I assume your use case is using the ITB "headlessly" via REST API, with a different component implementing the tests' UI (if any).

The API calls you mention do in fact exist between the gitb-ui (user interface) and gitb-srv (test engine) components, but unfortunately these can't be "delegated" to another component acting as a "gitb-ui replacement". In contrast, a better approach would be to extend the interact step with a handler attribute, identical in meaning as the similarly named attribute on a send, receive, or verify step. This attribute would point to a service endpoint (much like a messaging service), that would receive a call when the interact step executes, and would pause until a response is returned. In practice this would work like the receive step, but for human interactions instead of service calls.

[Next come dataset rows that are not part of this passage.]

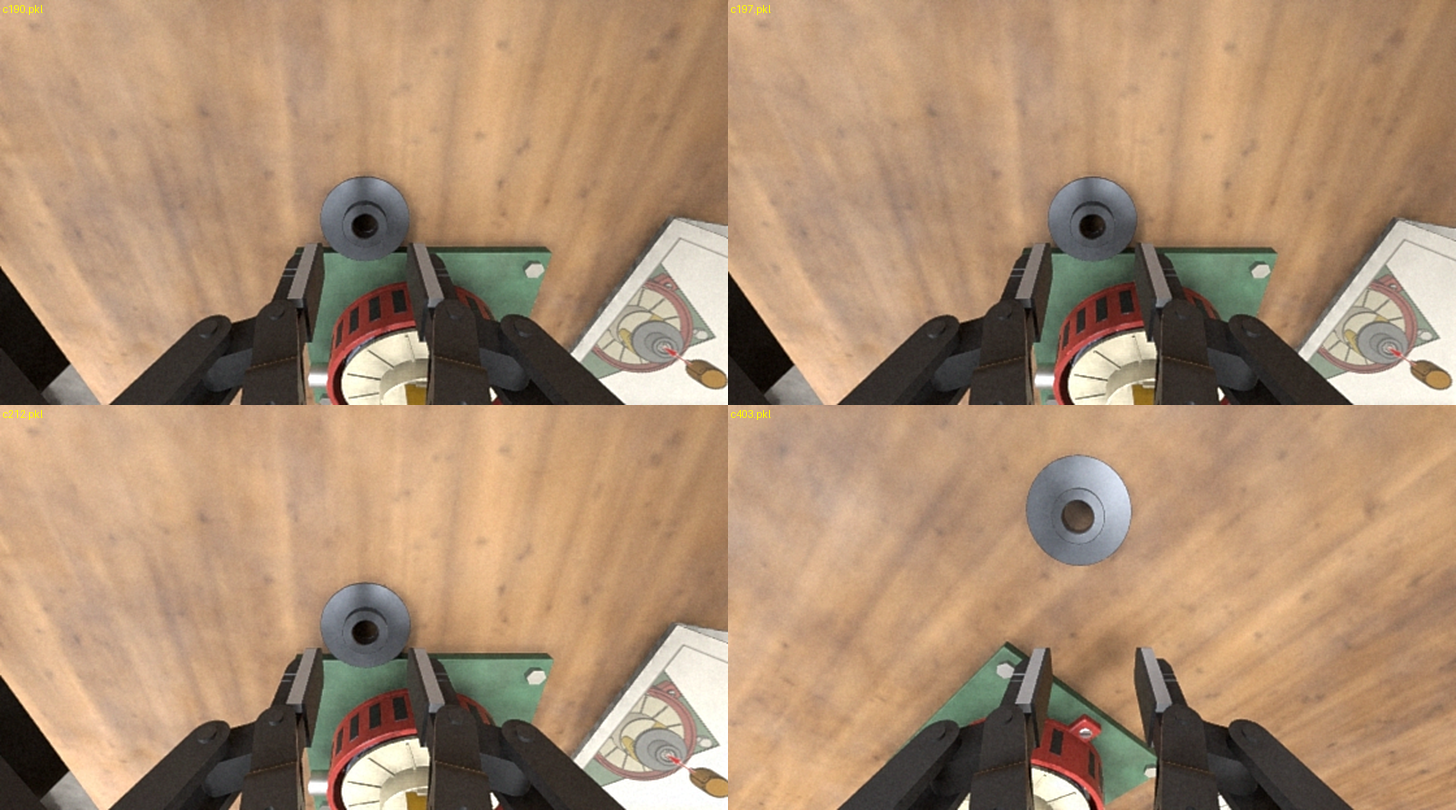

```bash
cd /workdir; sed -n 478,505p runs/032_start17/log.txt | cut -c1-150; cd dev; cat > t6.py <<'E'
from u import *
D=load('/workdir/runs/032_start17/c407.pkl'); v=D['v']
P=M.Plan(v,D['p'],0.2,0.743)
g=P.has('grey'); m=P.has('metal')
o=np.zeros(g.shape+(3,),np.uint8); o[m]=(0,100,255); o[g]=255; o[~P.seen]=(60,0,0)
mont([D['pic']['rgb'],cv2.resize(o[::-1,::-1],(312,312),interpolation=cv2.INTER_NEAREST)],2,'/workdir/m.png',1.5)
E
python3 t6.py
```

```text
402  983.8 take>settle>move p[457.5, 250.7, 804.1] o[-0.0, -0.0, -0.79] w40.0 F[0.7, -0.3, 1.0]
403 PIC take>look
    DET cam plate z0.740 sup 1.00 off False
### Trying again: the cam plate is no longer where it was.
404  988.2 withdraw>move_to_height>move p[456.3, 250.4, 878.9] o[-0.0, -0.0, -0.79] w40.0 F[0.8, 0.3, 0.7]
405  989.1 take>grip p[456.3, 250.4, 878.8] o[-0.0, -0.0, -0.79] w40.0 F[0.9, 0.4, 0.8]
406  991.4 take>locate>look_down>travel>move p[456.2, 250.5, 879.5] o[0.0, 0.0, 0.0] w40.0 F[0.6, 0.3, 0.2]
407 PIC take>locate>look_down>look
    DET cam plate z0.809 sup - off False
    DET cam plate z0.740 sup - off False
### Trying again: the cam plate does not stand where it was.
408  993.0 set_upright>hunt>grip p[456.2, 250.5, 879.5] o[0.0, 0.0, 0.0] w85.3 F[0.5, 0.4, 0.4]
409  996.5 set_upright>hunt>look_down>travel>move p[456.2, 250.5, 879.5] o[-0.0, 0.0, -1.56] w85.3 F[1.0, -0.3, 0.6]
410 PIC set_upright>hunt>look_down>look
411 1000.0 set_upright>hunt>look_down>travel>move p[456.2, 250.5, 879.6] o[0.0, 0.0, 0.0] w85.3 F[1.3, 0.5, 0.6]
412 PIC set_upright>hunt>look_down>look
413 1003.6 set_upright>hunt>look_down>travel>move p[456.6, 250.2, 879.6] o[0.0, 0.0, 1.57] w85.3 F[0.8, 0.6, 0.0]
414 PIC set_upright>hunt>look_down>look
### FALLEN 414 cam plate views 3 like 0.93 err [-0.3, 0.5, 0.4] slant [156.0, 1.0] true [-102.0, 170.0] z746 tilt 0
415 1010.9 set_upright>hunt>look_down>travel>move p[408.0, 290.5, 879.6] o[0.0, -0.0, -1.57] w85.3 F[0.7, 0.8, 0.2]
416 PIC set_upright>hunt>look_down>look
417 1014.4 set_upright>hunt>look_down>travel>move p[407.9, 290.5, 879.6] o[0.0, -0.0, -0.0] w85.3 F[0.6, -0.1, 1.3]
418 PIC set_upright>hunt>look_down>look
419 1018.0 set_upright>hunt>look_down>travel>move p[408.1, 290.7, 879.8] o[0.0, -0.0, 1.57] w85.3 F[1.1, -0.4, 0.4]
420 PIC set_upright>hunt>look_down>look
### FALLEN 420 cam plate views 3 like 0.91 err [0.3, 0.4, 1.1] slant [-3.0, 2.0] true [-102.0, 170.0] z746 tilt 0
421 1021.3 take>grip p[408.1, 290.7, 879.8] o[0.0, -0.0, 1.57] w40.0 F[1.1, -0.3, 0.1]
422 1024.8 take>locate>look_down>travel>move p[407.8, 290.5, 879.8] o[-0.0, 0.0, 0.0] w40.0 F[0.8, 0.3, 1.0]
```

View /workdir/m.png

Something like this is conceivable but would require quite some work to be fully supported. This makes me think however that you could replicate exactly what you're going for with receive steps. When such a step is executed the test engine will call an external service with the inputs you've defined, and then pause until the response is asynchronously received. Nothing prevents you from using this step to drive user interactions instead (via an intermediate system) and achieve what you're going for. The only case I think where this would not work well is if you want to support both completing such interactions from the Test Bed's own UI as well as the external service/UI you are thinking of (but I doubt that's what you're going for as you are effectively looking to replace the Test Bed's UI).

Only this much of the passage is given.